This motion was referred to the undersigned pursuant to E.D. Cal. L.R. 302(c)(19) and 28 U.S.C. § 636(b)(1).

I. BACKGROUND

The background facts are taken from plaintiff's complaint, unless otherwise noted. (See ECF No. 1.) Plaintiff alleges that defendant Szetela, a pilot car driver for oversized loads, is the insured under an insurance policy issued by plaintiff, numbered CIP112913, for a period commencing January 11, 2012, through January 11, 2013 (the "Insurance Policy"). (Id. ¶ 10.) Plaintiff alleges that on July 17, 2013, defendant Alterra American Insurance Company ("Alterra") filed an action in the Sacramento County Superior Court against Szetela, Case No. 34-2013-00148105 ("Underlying Action"). (Id. ¶ 12.) On or about September 16, 2014, defendants Duffy Crane, Inc. d/b/a Duffy Crane and Hauling, Inc. ("Duffy Crane") and Duffy Holdings, LLC ("Duffy Holdings") filed a complaint in intervention in the Underlying Action. (Id. ¶ 13.)

In the Underlying Action, Alterra alleges that it insured Duffy Holdings, a hauling business, in the transport of a UE Compression filter skid to from Henderson, Colorado to Desert Springs, California. (Id. ¶¶ 14-15.) Duffy Holdings allegedly contracted with Szetela to secure pilot car services for the transport of the UE Compression filter skid on April 2, 2012, ("Duffy/Szetela Contract"). (Id. ¶ 15.) That contract allegedly required Szetela to "select the transportation route, secure and pay all permits and fees necessary for proper execution and completion of the route, and take all reasonable safety precautions with respect to completion of the route." (Id. ¶ 16.) The contract allegedly provided further that Szetela shall include Duffy Crane "as an additional insured on [his] General Liability and Commercial Automobile Insurance Policy." (Id. ¶ 17.) Under the alleged terms of the Duffy/Szetela Contract, Szetela agreed "to defend, indemnify and hold [Duffy Crane], harmless from any and all claims, suits, losses or liability" arising out of Szetela's performance or breach of that agreement. (Id. ¶ 18.) Alterra, Duffy Crane, and Duffy Holdings allege in the Underlying Action that Szetela breached the Duffy/Szetela Contract and acted negligently "by failing to prevent the UE Compression filter skid from striking [an] overpass" when he was engaging in pilot car services pursuant to the Duffy/Szetela Contract. (Id. ¶ 19.) They allege further that Szetela breached the Duffy/Szetela Contract "by failing to indemnify Duffy [Crane] and/or Duffy Holdings for damages incurred as a result of the collision." (Id. ¶ 20.)

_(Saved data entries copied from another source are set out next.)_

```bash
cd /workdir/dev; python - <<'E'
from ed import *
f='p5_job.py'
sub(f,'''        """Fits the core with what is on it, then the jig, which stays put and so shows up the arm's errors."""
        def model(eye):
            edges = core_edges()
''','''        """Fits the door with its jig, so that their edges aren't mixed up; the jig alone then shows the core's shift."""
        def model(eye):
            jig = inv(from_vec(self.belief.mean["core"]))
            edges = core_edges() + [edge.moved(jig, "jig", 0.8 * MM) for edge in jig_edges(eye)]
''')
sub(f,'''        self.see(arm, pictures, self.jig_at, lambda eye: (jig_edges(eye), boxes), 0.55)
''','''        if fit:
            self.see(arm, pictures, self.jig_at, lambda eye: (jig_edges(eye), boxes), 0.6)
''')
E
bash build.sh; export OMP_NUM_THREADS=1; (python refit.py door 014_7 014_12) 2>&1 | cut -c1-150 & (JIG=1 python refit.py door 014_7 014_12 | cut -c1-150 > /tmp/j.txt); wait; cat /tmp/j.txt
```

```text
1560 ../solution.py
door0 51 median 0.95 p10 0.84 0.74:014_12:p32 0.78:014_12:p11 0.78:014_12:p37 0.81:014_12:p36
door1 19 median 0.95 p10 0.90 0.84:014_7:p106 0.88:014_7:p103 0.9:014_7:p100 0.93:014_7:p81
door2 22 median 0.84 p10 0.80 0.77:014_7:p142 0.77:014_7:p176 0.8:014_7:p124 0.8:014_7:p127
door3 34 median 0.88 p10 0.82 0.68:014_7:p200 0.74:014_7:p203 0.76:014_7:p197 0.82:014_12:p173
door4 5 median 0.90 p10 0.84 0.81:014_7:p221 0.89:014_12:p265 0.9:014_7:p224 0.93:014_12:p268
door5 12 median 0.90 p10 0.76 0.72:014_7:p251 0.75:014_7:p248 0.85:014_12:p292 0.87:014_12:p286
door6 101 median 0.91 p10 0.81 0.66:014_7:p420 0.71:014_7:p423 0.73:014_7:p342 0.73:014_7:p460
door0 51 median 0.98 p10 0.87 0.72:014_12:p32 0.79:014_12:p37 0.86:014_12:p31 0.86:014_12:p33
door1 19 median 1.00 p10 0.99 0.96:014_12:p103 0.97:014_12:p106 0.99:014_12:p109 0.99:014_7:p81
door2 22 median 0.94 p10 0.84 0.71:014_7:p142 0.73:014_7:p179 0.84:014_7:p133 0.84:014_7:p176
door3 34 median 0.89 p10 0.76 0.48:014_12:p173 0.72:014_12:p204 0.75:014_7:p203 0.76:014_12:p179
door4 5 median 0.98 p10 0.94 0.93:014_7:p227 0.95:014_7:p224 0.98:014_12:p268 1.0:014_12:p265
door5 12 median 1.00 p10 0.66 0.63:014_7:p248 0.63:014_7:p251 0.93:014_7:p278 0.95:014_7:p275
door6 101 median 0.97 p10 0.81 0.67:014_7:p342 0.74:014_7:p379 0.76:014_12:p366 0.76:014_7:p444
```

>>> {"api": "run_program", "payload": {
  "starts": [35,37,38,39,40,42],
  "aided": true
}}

Plaintiff alleges that Szetela tendered the claims made against him in the Underlying Action to plaintiff "who accepted [Szetela's] tender under a full and complete reservation of rights." (Id. ¶ 22.) Plaintiff alleges that it "has paid and continues to pay a portion of the defense fees and costs incurred in the defense of the Underlying Action." (Id. ¶ 23.) It alleges further that the Insurance Policy contains a "Professional Services Exclusion" clause and a "Contractual Liability Exclusion" clause that exclude certain activities from coverage. Plaintiff alleges that "[i]n selecting the route of transportation for the UE Compression filter . . . and in escorting Duffy's driver on that route, [Szetela] was rendering a professional service." (Id. ¶ 28.) Accordingly, plaintiff alleges, Szetela's activities at issue in the Underlying Action fell within both the "Professional Services Exclusion" and the "Contractual Liability Exclusion" in the Insurance Policy, therefore meaning that plaintiff "owes no duty to defend or indemnify [Szetela] against the claims made by Alterra, Duffy [Crane] or Duffy Holdings." (Id. ¶ 29.)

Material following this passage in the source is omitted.